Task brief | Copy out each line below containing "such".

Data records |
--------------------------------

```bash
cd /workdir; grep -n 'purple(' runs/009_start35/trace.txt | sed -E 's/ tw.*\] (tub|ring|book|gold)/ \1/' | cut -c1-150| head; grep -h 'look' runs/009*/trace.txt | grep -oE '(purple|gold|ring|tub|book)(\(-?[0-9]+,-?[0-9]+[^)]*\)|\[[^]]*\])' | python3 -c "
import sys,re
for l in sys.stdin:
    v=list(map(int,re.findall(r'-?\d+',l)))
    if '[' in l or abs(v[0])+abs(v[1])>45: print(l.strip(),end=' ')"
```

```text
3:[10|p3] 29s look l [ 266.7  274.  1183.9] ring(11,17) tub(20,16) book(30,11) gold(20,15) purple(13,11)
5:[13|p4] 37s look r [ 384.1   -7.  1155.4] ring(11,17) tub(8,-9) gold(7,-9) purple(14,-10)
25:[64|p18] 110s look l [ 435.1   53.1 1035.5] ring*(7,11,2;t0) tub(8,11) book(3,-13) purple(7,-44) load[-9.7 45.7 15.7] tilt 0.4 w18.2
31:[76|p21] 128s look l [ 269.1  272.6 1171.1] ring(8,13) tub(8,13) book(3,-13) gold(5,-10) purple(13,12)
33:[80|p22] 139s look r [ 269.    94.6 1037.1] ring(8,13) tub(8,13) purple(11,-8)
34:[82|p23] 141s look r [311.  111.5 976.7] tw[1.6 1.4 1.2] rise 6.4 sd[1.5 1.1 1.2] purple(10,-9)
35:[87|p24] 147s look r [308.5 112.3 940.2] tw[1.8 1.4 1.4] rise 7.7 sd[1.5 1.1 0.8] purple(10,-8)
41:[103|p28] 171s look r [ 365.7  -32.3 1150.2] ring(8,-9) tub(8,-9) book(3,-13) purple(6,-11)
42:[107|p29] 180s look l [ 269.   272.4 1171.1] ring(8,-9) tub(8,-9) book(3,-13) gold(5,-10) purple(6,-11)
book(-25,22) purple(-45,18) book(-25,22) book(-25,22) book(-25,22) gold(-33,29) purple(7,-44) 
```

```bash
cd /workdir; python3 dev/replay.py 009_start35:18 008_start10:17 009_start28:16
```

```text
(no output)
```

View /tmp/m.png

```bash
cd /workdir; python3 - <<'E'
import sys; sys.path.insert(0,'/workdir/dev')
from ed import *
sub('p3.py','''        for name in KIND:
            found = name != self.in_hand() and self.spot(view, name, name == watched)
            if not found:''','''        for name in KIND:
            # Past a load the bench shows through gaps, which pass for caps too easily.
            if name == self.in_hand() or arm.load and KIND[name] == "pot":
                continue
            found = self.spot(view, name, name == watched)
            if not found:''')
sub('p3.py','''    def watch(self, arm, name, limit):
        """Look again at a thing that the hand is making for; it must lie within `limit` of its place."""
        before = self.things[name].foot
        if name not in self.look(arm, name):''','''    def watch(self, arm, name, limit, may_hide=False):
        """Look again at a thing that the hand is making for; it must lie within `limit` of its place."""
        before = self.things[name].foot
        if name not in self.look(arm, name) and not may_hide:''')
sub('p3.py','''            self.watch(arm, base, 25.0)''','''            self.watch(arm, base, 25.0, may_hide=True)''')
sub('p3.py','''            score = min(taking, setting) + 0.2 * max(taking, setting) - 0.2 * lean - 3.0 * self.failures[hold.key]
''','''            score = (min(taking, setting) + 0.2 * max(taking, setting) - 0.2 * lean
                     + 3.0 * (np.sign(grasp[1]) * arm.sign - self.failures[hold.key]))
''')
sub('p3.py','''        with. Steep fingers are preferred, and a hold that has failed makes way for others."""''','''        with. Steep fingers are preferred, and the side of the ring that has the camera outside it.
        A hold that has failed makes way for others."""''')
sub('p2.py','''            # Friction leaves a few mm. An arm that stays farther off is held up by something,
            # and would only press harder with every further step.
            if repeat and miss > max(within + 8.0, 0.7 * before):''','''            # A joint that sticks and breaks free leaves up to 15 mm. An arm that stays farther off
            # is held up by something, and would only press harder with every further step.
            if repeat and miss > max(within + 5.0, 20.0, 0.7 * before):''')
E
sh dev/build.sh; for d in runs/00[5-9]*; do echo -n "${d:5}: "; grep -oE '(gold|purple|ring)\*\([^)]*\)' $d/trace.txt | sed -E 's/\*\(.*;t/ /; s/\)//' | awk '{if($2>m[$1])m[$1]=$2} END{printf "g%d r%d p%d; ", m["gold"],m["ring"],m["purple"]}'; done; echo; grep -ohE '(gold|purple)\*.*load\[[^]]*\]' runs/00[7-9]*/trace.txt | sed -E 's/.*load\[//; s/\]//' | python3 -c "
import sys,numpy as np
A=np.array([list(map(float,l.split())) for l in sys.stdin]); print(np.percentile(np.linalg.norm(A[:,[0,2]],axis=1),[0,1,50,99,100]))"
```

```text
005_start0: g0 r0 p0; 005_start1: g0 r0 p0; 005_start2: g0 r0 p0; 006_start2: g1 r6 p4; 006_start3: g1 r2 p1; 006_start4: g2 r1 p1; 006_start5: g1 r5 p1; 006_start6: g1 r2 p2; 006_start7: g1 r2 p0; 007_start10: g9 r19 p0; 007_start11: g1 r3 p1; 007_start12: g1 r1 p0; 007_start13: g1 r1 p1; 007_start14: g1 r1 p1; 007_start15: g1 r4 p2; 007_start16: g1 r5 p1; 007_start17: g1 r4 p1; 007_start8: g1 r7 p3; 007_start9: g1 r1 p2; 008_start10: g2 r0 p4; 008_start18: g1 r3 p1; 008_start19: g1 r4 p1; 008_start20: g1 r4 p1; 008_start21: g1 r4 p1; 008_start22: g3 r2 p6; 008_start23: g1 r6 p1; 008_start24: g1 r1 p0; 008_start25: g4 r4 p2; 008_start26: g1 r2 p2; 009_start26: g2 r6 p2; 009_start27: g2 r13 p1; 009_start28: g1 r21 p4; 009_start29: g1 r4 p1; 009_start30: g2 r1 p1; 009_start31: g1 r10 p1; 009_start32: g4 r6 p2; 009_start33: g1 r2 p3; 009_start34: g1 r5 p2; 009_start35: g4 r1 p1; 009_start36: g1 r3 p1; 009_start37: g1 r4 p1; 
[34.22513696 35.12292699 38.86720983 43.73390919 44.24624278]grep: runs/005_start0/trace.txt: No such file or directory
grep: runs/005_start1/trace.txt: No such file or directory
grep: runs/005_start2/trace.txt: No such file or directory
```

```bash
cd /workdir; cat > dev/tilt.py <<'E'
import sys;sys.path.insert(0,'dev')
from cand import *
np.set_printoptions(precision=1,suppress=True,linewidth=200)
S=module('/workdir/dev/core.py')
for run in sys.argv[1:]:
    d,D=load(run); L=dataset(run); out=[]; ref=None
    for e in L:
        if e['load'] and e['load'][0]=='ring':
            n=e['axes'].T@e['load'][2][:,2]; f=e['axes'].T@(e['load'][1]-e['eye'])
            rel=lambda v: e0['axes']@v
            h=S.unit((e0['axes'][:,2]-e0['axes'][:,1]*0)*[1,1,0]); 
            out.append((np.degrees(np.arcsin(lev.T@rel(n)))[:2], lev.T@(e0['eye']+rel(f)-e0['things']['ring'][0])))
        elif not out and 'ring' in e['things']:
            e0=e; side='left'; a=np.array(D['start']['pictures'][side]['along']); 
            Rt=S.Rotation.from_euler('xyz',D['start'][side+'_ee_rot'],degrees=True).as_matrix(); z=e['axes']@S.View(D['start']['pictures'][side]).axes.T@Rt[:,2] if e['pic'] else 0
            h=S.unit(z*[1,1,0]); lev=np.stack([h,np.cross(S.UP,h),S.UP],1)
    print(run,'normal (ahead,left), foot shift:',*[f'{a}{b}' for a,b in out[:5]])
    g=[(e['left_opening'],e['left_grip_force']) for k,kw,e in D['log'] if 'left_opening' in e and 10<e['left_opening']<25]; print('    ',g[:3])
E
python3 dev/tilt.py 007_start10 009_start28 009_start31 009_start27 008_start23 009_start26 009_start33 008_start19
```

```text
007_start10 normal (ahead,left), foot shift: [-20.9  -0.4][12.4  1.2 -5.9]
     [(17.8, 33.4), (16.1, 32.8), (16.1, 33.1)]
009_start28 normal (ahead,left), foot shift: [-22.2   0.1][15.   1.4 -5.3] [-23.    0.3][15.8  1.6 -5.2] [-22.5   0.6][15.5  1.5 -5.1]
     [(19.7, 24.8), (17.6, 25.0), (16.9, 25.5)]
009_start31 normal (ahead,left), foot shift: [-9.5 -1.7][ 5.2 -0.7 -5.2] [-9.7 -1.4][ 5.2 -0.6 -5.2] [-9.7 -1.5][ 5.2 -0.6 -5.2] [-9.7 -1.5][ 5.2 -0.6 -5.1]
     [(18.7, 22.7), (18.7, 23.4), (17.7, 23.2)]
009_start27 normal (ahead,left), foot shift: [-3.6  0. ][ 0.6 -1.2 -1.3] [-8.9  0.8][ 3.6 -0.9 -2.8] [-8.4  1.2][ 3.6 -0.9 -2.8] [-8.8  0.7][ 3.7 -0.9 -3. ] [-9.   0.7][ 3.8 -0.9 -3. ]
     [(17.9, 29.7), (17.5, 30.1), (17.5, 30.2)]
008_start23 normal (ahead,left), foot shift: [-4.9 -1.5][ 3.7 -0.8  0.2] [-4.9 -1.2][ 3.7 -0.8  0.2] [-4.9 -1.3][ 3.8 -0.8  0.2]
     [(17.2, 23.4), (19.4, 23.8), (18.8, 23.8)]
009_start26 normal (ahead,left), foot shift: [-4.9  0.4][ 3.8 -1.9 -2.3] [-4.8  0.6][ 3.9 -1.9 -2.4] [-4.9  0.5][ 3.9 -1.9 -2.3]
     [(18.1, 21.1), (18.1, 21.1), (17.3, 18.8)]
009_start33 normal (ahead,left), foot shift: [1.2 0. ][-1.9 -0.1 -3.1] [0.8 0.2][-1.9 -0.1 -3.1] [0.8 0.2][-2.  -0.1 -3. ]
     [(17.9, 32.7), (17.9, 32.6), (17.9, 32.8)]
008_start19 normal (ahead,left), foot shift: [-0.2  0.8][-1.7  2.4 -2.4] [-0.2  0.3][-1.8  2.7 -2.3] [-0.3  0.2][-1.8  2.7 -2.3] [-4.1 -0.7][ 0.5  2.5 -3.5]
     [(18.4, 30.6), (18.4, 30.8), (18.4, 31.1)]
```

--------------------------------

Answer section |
[34.22513696 35.12292699 38.86720983 43.73390919 44.24624278]grep: runs/005_start0/trace.txt: No such file or directory
grep: runs/005_start1/trace.txt: No such file or directory
grep: runs/005_start2/trace.txt: No such file or directory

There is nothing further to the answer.